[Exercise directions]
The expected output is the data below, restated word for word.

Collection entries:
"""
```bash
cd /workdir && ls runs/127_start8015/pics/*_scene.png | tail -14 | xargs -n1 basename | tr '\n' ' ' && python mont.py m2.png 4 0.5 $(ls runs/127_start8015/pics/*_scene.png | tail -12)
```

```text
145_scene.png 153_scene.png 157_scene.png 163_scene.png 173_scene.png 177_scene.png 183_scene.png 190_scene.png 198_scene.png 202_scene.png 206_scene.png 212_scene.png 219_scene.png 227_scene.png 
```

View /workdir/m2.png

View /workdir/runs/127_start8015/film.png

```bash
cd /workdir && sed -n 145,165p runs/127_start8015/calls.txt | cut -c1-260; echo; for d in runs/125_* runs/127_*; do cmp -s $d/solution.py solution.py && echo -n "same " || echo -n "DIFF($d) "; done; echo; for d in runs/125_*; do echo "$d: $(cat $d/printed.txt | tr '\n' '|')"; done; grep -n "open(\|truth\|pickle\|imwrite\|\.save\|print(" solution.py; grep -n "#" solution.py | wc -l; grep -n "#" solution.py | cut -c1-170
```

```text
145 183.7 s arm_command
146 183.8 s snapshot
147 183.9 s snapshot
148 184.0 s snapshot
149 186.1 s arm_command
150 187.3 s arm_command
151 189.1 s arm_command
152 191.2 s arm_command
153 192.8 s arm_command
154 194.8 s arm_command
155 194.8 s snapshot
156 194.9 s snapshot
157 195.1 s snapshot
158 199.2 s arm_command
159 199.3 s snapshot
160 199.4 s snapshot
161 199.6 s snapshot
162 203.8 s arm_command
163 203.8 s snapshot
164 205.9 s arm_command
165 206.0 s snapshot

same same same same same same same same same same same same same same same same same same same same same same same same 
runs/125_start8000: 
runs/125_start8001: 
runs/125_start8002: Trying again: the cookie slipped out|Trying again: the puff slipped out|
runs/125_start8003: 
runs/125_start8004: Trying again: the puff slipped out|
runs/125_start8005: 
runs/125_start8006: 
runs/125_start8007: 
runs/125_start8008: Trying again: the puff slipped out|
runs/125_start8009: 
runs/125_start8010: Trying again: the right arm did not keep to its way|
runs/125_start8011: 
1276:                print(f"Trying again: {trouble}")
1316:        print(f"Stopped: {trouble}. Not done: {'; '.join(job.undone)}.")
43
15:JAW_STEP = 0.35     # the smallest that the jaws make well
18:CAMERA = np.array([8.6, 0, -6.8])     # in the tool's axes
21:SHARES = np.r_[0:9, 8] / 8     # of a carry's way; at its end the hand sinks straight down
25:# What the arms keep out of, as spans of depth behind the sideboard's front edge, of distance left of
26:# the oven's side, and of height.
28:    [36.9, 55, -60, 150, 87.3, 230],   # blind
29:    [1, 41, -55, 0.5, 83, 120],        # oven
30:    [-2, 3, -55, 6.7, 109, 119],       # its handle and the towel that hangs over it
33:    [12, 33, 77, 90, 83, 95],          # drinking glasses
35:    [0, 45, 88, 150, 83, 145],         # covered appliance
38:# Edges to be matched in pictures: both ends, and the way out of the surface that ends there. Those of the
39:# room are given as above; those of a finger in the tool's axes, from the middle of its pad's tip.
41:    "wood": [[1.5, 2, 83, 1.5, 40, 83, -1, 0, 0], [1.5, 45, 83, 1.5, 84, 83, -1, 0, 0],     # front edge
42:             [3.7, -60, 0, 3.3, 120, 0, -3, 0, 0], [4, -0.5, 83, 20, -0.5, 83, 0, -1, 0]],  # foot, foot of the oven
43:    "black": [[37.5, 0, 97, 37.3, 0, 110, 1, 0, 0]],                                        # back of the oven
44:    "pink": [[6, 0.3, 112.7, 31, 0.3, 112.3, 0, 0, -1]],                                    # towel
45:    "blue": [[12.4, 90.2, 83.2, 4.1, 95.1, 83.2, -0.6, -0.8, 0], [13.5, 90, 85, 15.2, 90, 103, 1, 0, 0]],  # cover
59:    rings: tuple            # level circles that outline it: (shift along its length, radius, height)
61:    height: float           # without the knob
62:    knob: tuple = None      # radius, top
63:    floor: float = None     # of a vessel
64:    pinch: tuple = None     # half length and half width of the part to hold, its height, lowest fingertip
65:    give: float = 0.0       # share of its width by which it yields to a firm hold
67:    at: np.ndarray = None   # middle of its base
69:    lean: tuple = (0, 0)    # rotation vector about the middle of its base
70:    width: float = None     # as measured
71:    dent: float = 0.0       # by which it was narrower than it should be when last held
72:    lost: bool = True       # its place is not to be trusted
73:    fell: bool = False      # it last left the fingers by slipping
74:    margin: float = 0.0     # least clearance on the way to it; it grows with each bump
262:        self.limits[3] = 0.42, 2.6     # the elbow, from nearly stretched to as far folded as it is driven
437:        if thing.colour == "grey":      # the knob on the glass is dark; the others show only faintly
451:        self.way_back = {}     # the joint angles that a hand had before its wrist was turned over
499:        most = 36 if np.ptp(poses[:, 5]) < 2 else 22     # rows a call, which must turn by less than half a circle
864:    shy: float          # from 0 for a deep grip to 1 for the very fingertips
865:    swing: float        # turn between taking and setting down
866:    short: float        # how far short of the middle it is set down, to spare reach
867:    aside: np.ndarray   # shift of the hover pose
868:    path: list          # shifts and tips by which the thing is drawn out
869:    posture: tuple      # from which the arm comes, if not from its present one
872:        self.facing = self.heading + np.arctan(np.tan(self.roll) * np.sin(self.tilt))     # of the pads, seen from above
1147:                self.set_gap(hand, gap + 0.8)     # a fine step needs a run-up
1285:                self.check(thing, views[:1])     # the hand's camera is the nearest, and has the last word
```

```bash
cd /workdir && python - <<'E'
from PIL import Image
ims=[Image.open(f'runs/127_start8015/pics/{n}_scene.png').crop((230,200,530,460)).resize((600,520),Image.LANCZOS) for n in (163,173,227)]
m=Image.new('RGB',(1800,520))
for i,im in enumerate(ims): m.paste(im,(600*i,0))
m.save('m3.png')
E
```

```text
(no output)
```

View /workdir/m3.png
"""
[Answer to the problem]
```bash
cd /workdir && ls runs/127_start8015/pics/*_scene.png | tail -14 | xargs -n1 basename | tr '\n' ' ' && python mont.py m2.png 4 0.5 $(ls runs/127_start8015/pics/*_scene.png | tail -12)
```

```text
145_scene.png 153_scene.png 157_scene.png 163_scene.png 173_scene.png 177_scene.png 183_scene.png 190_scene.png 198_scene.png 202_scene.png 206_scene.png 212_scene.png 219_scene.png 227_scene.png 
```

View /workdir/m2.png

View /workdir/runs/127_start8015/film.png

```bash
cd /workdir && sed -n 145,165p runs/127_start8015/calls.txt | cut -c1-260; echo; for d in runs/125_* runs/127_*; do cmp -s $d/solution.py solution.py && echo -n "same " || echo -n "DIFF($d) "; done; echo; for d in runs/125_*; do echo "$d: $(cat $d/printed.txt | tr '\n' '|')"; done; grep -n "open(\|truth\|pickle\|imwrite\|\.save\|print(" solution.py; grep -n "#" solution.py | wc -l; grep -n "#" solution.py | cut -c1-170
```

```text
145 183.7 s arm_command
146 183.8 s snapshot
147 183.9 s snapshot
148 184.0 s snapshot
149 186.1 s arm_command
150 187.3 s arm_command
151 189.1 s arm_command
152 191.2 s arm_command
153 192.8 s arm_command
154 194.8 s arm_command
155 194.8 s snapshot
156 194.9 s snapshot
157 195.1 s snapshot
158 199.2 s arm_command
159 199.3 s snapshot
160 199.4 s snapshot
161 199.6 s snapshot
162 203.8 s arm_command
163 203.8 s snapshot
164 205.9 s arm_command
165 206.0 s snapshot

same same same same same same same same same same same same same same same same same same same same same same same same 
runs/125_start8000: 
runs/125_start8001: 
runs/125_start8002: Trying again: the cookie slipped out|Trying again: the puff slipped out|
runs/125_start8003: 
runs/125_start8004: Trying again: the puff slipped out|
runs/125_start8005: 
runs/125_start8006: 
runs/125_start8007: 
runs/125_start8008: Trying again: the puff slipped out|
runs/125_start8009: 
runs/125_start8010: Trying again: the right arm did not keep to its way|
runs/125_start8011: 
1276:                print(f"Trying again: {trouble}")
1316:        print(f"Stopped: {trouble}. Not done: {'; '.join(job.undone)}.")
43
15:JAW_STEP = 0.35     # the smallest that the jaws make well
18:CAMERA = np.array([8.6, 0, -6.8])     # in the tool's axes
21:SHARES = np.r_[0:9, 8] / 8     # of a carry's way; at its end the hand sinks straight down
25:# What the arms keep out of, as spans of depth behind the sideboard's front edge, of distance left of
26:# the oven's side, and of height.
28:    [36.9, 55, -60, 150, 87.3, 230],   # blind
29:    [1, 41, -55, 0.5, 83, 120],        # oven
30:    [-2, 3, -55, 6.7, 109, 119],       # its handle and the towel that hangs over it
33:    [12, 33, 77, 90, 83, 95],          # drinking glasses
35:    [0, 45, 88, 150, 83, 145],         # covered appliance
38:# Edges to be matched in pictures: both ends, and the way out of the surface that ends there. Those of the
39:# room are given as above; those of a finger in the tool's axes, from the middle of its pad's tip.
41:    "wood": [[1.5, 2, 83, 1.5, 40, 83, -1, 0, 0], [1.5, 45, 83, 1.5, 84, 83, -1, 0, 0],     # front edge
42:             [3.7, -60, 0, 3.3, 120, 0, -3, 0, 0], [4, -0.5, 83, 20, -0.5, 83, 0, -1, 0]],  # foot, foot of the oven
43:    "black": [[37.5, 0, 97, 37.3, 0, 110, 1, 0, 0]],                                        # back of the oven
44:    "pink": [[6, 0.3, 112.7, 31, 0.3, 112.3, 0, 0, -1]],                                    # towel
45:    "blue": [[12.4, 90.2, 83.2, 4.1, 95.1, 83.2, -0.6, -0.8, 0], [13.5, 90, 85, 15.2, 90, 103, 1, 0, 0]],  # cover
59:    rings: tuple            # level circles that outline it: (shift along its length, radius, height)
61:    height: float           # without the knob
62:    knob: tuple = None      # radius, top
63:    floor: float = None     # of a vessel
64:    pinch: tuple = None     # half length and half width of the part to hold, its height, lowest fingertip
65:    give: float = 0.0       # share of its width by which it yields to a firm hold
67:    at: np.ndarray = None   # middle of its base
69:    lean: tuple = (0, 0)    # rotation vector about the middle of its base
70:    width: float = None     # as measured
71:    dent: float = 0.0       # by which it was narrower than it should be when last held
72:    lost: bool = True       # its place is not to be trusted
73:    fell: bool = False      # it last left the fingers by slipping
74:    margin: float = 0.0     # least clearance on the way to it; it grows with each bump
262:        self.limits[3] = 0.42, 2.6     # the elbow, from nearly stretched to as far folded as it is driven
437:        if thing.colour == "grey":      # the knob on the glass is dark; the others show only faintly
451:        self.way_back = {}     # the joint angles that a hand had before its wrist was turned over
499:        most = 36 if np.ptp(poses[:, 5]) < 2 else 22     # rows a call, which must turn by less than half a circle
864:    shy: float          # from 0 for a deep grip to 1 for the very fingertips
865:    swing: float        # turn between taking and setting down
866:    short: float        # how far short of the middle it is set down, to spare reach
867:    aside: np.ndarray   # shift of the hover pose
868:    path: list          # shifts and tips by which the thing is drawn out
869:    posture: tuple      # from which the arm comes, if not from its present one
872:        self.facing = self.heading + np.arctan(np.tan(self.roll) * np.sin(self.tilt))     # of the pads, seen from above
1147:                self.set_gap(hand, gap + 0.8)     # a fine step needs a run-up
1285:                self.check(thing, views[:1])     # the hand's camera is the nearest, and has the last word
```

```bash
cd /workdir && python - <<'E'
from PIL import Image
ims=[Image.open(f'runs/127_start8015/pics/{n}_scene.png').crop((230,200,530,460)).resize((600,520),Image.LANCZOS) for n in (163,173,227)]
m=Image.new('RGB',(1800,520))
for i,im in enumerate(ims): m.paste(im,(600*i,0))
m.save('m3.png')
E
```

```text
(no output)
```

View /workdir/m3.png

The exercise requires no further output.